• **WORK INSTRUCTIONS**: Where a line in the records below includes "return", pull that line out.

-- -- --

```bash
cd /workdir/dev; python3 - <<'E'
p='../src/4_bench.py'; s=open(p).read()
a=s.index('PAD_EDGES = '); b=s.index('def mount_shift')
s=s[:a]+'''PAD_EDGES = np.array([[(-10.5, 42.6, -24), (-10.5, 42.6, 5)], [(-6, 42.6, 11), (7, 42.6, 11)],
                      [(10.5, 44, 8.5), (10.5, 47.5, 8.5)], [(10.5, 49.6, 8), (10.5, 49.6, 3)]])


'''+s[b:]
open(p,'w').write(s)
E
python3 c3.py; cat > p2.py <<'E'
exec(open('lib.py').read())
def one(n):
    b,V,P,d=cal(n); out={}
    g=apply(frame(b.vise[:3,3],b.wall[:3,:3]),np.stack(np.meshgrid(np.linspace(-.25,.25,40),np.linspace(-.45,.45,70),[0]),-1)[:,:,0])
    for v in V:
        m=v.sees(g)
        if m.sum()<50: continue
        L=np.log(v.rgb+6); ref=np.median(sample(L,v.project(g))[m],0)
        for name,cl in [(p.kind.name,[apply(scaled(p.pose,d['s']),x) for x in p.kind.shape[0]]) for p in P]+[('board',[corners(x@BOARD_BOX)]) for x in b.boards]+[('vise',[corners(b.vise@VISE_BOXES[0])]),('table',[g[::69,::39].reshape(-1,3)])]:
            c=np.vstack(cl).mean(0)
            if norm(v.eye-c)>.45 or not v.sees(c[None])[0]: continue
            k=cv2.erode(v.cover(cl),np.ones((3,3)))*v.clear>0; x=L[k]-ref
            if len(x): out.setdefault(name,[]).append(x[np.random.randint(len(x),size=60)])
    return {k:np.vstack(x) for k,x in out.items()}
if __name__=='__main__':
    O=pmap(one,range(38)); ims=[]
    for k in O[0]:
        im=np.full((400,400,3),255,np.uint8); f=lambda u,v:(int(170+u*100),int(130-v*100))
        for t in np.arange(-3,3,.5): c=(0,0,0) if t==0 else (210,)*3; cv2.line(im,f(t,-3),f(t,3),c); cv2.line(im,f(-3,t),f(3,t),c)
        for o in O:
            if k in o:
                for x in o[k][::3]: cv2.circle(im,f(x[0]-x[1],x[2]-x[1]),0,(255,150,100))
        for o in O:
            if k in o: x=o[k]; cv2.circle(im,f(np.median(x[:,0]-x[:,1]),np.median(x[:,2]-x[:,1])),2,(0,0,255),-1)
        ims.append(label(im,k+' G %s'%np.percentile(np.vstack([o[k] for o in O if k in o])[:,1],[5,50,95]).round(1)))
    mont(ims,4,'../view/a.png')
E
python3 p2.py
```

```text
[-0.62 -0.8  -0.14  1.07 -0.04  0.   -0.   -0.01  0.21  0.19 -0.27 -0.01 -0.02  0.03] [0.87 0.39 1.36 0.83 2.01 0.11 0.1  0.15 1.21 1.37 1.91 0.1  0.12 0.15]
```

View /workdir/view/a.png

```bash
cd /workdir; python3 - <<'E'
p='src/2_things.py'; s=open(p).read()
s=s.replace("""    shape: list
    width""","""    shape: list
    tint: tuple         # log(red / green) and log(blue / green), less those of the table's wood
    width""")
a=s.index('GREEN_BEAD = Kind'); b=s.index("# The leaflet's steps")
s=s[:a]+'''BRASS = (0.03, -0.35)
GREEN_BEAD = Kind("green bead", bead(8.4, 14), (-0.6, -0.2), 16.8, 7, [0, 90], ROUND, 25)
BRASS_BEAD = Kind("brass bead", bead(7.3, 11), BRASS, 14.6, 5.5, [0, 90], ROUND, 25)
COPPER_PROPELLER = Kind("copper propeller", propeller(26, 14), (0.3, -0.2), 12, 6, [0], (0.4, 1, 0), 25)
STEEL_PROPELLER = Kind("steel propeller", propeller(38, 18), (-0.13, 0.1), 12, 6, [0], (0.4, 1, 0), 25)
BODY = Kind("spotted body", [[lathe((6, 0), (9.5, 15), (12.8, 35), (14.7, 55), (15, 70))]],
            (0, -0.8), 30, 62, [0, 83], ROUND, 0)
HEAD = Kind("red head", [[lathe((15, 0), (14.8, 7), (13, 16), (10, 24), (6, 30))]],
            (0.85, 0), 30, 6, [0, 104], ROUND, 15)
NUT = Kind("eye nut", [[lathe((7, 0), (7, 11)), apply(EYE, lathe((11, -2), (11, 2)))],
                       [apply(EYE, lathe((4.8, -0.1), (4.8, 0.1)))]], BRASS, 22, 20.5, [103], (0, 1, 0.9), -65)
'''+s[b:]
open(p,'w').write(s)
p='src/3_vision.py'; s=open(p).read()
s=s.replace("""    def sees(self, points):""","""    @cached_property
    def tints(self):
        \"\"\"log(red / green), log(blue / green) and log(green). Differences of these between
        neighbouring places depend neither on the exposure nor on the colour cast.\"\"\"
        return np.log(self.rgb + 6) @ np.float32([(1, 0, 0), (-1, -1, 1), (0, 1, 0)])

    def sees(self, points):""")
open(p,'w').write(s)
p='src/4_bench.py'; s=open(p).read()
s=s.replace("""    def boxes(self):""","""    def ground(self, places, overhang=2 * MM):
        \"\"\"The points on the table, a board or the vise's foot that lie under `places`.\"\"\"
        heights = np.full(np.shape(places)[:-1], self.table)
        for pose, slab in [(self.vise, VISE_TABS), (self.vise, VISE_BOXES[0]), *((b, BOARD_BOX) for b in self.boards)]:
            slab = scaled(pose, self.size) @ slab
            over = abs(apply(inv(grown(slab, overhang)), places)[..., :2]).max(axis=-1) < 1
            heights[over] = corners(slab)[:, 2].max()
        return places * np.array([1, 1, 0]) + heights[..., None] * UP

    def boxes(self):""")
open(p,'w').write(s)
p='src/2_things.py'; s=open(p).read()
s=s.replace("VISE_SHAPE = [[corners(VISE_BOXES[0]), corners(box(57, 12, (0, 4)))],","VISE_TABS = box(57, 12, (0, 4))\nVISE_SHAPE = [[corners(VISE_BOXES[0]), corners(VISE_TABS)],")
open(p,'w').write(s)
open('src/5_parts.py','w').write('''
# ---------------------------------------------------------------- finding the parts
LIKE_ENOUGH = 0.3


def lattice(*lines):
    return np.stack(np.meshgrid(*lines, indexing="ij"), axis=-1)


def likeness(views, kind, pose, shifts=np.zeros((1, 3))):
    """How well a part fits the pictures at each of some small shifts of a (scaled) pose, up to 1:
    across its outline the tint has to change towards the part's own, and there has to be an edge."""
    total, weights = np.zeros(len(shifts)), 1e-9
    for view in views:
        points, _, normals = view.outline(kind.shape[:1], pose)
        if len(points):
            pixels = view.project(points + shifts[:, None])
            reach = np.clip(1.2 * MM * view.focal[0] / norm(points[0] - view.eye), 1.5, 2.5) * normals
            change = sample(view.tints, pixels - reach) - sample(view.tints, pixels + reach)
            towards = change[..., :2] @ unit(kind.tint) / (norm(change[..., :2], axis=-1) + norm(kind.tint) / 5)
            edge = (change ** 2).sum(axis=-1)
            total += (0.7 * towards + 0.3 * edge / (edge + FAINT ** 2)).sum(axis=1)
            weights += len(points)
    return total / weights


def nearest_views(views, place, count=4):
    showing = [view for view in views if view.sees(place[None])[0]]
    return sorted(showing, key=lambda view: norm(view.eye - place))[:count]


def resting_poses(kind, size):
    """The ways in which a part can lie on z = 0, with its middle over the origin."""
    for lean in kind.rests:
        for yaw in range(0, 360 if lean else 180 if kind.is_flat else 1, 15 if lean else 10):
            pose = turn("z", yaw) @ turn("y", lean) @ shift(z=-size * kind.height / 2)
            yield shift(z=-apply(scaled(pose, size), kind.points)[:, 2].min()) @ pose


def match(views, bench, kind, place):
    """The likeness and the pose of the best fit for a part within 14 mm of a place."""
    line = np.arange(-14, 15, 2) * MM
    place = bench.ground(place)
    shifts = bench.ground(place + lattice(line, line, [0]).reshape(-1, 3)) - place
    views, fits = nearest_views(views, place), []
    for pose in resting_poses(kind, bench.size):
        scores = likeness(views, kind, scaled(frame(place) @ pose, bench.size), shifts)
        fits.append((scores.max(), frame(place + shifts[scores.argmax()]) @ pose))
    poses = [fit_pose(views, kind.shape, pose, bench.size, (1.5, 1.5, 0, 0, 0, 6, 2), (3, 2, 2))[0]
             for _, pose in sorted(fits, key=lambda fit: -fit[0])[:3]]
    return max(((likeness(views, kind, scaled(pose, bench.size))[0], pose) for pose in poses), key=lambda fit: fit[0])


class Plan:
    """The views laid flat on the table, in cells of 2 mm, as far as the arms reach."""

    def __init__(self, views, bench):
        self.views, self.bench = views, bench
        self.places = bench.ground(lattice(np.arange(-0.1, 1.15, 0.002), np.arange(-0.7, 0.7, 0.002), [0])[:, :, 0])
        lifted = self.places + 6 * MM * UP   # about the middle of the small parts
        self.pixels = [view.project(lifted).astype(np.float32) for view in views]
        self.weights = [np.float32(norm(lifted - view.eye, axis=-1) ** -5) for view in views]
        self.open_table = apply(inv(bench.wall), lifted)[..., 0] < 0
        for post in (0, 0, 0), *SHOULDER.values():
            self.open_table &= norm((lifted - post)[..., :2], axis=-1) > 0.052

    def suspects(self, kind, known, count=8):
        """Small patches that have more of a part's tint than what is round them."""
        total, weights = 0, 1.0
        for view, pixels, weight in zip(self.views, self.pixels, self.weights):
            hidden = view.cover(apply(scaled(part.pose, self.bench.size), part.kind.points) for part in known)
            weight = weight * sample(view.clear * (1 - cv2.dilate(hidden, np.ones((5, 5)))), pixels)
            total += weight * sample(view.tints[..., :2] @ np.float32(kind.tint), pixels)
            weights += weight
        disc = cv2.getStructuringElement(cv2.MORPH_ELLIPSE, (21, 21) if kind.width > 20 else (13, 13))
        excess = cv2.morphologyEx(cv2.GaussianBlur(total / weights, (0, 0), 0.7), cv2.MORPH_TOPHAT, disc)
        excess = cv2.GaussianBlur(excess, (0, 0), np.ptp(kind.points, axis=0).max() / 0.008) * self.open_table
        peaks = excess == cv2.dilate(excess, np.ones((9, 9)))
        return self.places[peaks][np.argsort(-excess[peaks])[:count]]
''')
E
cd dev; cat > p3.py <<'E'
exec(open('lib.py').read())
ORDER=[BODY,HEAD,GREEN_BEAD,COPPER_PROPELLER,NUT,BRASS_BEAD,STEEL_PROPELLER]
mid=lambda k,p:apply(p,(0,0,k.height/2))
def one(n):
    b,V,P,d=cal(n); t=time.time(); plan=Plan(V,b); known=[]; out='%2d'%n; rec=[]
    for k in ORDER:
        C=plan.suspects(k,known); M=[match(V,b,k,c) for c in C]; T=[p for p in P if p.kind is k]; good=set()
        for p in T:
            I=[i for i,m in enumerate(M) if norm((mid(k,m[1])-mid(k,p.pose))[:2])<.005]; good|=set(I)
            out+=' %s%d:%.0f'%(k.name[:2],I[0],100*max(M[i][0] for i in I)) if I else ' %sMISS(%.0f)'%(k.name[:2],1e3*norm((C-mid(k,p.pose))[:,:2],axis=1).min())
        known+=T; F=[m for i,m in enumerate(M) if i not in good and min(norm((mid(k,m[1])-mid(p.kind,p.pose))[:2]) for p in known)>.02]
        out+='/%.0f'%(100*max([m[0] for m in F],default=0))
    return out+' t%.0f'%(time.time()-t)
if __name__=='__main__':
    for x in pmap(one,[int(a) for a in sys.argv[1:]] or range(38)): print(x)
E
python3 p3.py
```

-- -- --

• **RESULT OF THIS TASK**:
    return {k:np.vstack(x) for k,x in out.items()}
        return np.log(self.rgb + 6) @ np.float32([(1, 0, 0), (-1, -1, 1), (0, 1, 0)])
        return places * np.array([1, 1, 0]) + heights[..., None] * UP
    return np.stack(np.meshgrid(*lines, indexing="ij"), axis=-1)
    return total / weights
    return sorted(showing, key=lambda view: norm(view.eye - place))[:count]
    return max(((likeness(views, kind, scaled(pose, bench.size))[0], pose) for pose in poses), key=lambda fit: fit[0])
        return self.places[peaks][np.argsort(-excess[peaks])[:count]]
    return out+' t%.0f'%(time.time()-t)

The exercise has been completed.